La victoire militaire de l’État israélien s’est traduite par une extension de sa superficie, avec le contrôle de la bande de Gaza, de la péninsule du Sinaï, du plateau du Golan, de la Cisjordanie et de Jérusalem-Est. Israël n’est pas loin de maîtriser l’ensemble du territoire de la Palestine mandataire.

La résolution 242 du Conseil de sécurité (22 novembre 1967) évoque « le retrait des forces armées israéliennes de(s) Territoires occupés » dans le cadre de l’instauration d’une paix durable. Elle restera lettre morte, jusqu’à l’accord de paix avec l’Egypte (qui comprend le retrait du Sinaï) et la décision de retrait unilatéral de Gaza en 2005. Le plateau du Golan, la Cisjordanie et Jérusalem-Est demeurent sous contrôle israélien, malgré les accords d’Oslo.

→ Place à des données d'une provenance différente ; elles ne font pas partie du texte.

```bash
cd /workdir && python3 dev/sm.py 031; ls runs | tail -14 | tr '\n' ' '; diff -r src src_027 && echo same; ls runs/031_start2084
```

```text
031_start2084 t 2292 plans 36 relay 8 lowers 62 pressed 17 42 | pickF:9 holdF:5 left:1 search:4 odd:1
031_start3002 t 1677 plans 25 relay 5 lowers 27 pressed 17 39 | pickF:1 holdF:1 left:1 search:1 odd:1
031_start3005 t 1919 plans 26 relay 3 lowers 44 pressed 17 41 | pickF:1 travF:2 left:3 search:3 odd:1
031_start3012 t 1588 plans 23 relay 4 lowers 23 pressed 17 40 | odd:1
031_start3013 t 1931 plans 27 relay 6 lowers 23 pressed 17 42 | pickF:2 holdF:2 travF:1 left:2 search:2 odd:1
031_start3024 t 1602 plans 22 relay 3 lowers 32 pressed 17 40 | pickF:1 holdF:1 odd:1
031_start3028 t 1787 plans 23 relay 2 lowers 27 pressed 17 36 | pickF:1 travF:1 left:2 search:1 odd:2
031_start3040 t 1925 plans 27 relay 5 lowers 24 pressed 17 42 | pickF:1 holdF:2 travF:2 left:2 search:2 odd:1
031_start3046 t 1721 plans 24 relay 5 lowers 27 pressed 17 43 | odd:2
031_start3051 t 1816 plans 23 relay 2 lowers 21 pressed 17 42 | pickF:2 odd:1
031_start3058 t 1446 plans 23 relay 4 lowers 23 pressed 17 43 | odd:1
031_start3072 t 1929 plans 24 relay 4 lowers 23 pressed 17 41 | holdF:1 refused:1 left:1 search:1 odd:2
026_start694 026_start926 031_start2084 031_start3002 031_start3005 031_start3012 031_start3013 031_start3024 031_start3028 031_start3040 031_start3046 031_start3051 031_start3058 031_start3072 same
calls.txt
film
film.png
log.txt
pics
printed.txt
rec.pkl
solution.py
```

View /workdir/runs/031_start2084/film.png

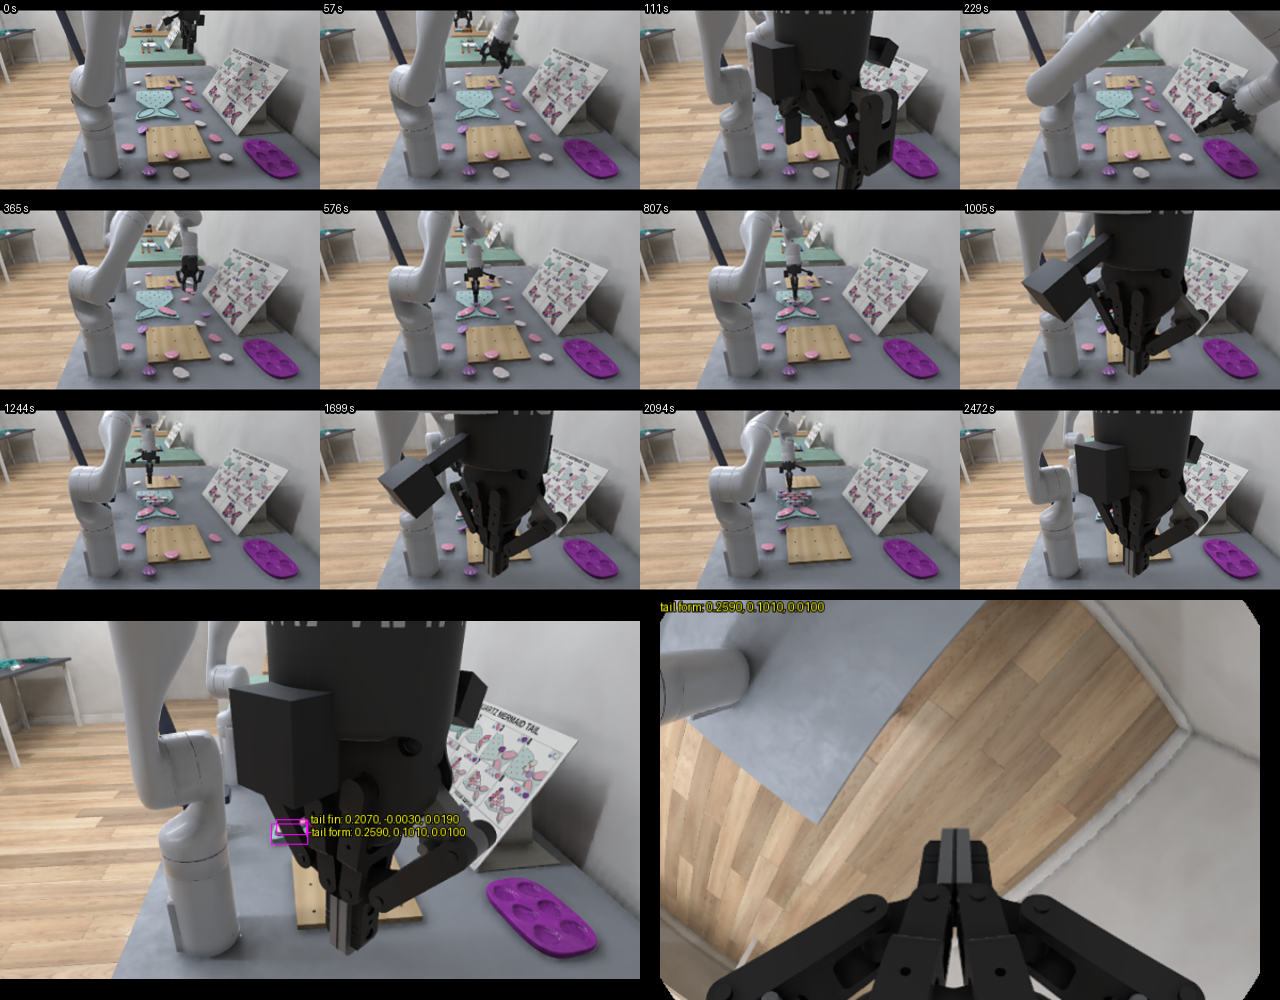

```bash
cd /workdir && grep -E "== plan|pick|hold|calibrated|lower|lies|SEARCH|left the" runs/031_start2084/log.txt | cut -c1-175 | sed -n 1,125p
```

Non seulement l’extension de l’occupation israélienne a provoqué un nouveau flux de réfugiés palestiniens (au nombre de 450 000), mais elle a été à l’origine d’une politique de (relance de la) colonisation. L’immigration juive, l’appropriation foncière et le peuplement initiés à la fin du XIXe siècle acquièrent en effet une nouvelle dimension après la Guerre des Six jours. Cette évolution témoigne d’un double phénomène inhérent au conflit israélo-palestinien : l’enjeu démographique et le poids de la religion sur le sionisme moderne.

Au début des années 1970, les gouvernements israéliens successifs, dirigés par le parti travailliste ou le Likoud, ont développé une politique de colonisation dans les Territoires occupés. L’argument de la sécurité d’Israël est alors invoqué (« Plan Allon »), les colonies faisant office de « défenses avancées ».

À la fin des années 1970, le discours prend une tournure religieuse. Le mouvement « Goush Emounim » (« Bloc de la foi ») se trouve conforté par l’arrivée au pouvoir de la droite nationaliste incarnée par le Likoud, laquelle accélère l’accaparement des terres arabes et la colonisation. Si les considérations sécuritaires demeurent, une lecture religieuse s’affirme avec force dans la volonté de judaïser les territoires occupés.

Le mythe du « Grand Israël » incluant la Judée et la Samarie (et donc une grande partie de la Cisjordanie) nourrit la quête d’une continuité territoriale entre les colonies israéliennes conduit à l’extension des quartiers de colonisation et à la constitution de véritables villes, reliées par des routes dites « de contournement » accessibles aux seuls colons.

La Cisjordanie devient un territoire mité. Les restrictions de circulation en son sein en accentuent le morcellement. Enfin, un plan de judaïsation de Jérusalem-Est est clairement à l’œuvre à travers l’installation de Juifs dans la vieille ville arabe et dans ses alentours par voie d’expropriation et peu de nouvelles constructions.

L’occupation de Jérusalem-Est à la suite de la « Guerre des Six jours » de 1967 habite les consciences arabes et entretiennent un profond sentiment d’humiliation. La défaite face à l’ennemi israélien signe le déclin du nassérisme.

Cet échec militaire (malgré la guerre d’usure de 1969-1970) grève l’héritage politique de Nasser. C’est l’ensemble du nationalisme arabe qui périclite à partir de la fin des années 60. Son incapacité politique et militaire à défendre la « cause palestinienne » finit de décrédibiliser cette idéologie en faveur de dictatures militaires, de nationalismes locaux et  des islamismes….

Il est temps de dépasser ce passé trop présent. Parce que seule une solution à deux Etats peut garantir une paix durable, la France et l’UE devraient saisir le moment symbolique du 50e anniversaire de l’occupation israélienne pour repenser ses relations avec Israël et sortir ainsi d’un statu quo politiquement mortifère.

L’occupation et la colonisation qui perdurent et se renforcent depuis la fin de la « Guerre des Six Jours » non seulement sapent la viabilité des deux Etats mais sont incompatibles avec la résolution pacifique du conflit.